Per “breakeven” s’intende la differenza tra rendimento del Treasury a 5 anni con cedola fissa e Treasury a 5 anni con cedola legata all’inflazione. Esso darebbe una stima circa le aspettative d’inflazione del mercato per il prossimo quinquennio. A conti fatti, il mercato sconterebbe un aumento medio dei prezzi al consumo negli USA quasi doppio del target della Federal Reserve al 2%.

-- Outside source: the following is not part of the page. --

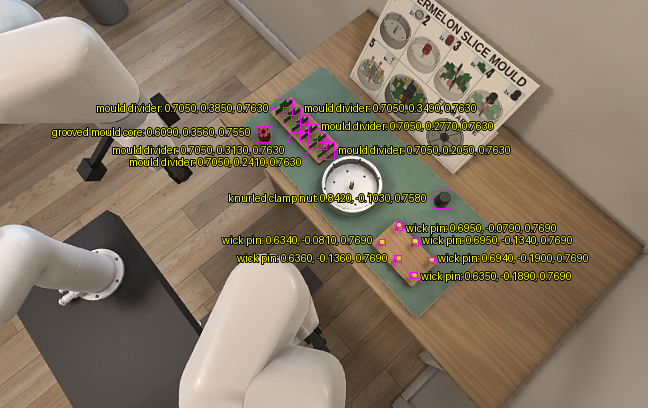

Aspettative d’inflazione e tassi FED su
Viene naturale capire la ragione per la quale lo stesso mercato stia scontando tassi d’interesse al 2,75% per fine anno. Addirittura, esiste una probabilità media che sfiorino il 3%. A marzo, la FED ha alzato i tassi di 0,25% allo 0,5%. Per maggio, il mercato dà per quasi certo un aumento di ulteriori 50 punti base o 0,5%. Proprio la stretta monetaria vigorosa attesa contribuisce a far lievitare i rendimenti a breve sopra quelli a lungo termine. Ciononostante, le aspettative d’inflazione testimoniano che gli investitori non vedano una grossa efficacia di queste azioni dell’istituto per i prossimi anni.
In altre parole, il combinato tra curva dei rendimenti e aspettative d’inflazione negli USA ci segnalerebbe quanto segue: la FED alzerà i tassi a passo veloce.